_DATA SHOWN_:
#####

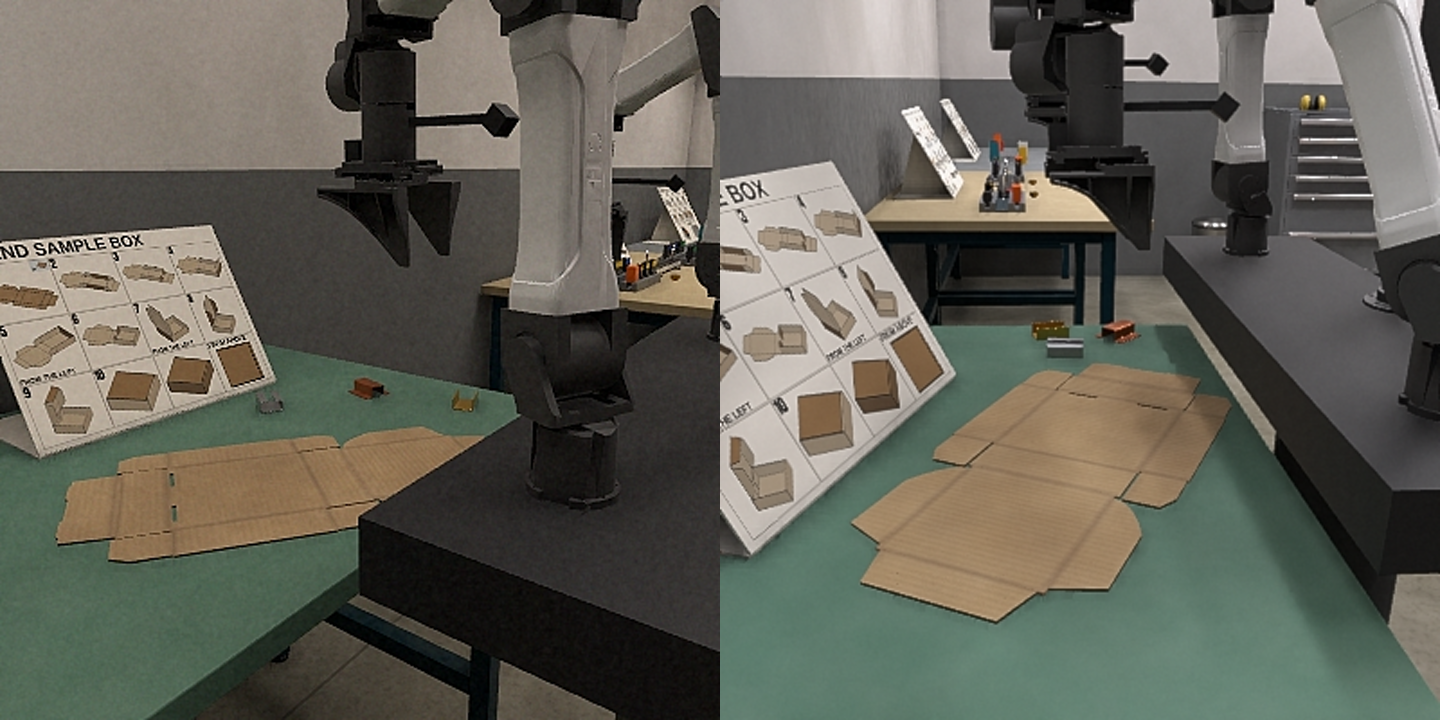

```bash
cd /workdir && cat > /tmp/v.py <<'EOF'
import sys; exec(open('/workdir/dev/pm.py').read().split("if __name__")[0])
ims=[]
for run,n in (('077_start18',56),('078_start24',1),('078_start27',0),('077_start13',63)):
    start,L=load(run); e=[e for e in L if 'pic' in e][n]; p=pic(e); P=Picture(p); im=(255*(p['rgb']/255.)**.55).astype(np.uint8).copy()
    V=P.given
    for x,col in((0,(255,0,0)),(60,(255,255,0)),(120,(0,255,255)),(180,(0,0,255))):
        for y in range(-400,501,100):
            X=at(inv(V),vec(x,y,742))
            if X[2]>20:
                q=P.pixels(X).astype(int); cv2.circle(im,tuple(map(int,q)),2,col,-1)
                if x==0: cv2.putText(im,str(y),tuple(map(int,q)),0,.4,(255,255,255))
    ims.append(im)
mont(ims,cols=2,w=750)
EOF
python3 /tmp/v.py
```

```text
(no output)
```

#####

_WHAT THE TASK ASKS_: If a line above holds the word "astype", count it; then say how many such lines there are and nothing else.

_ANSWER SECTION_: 2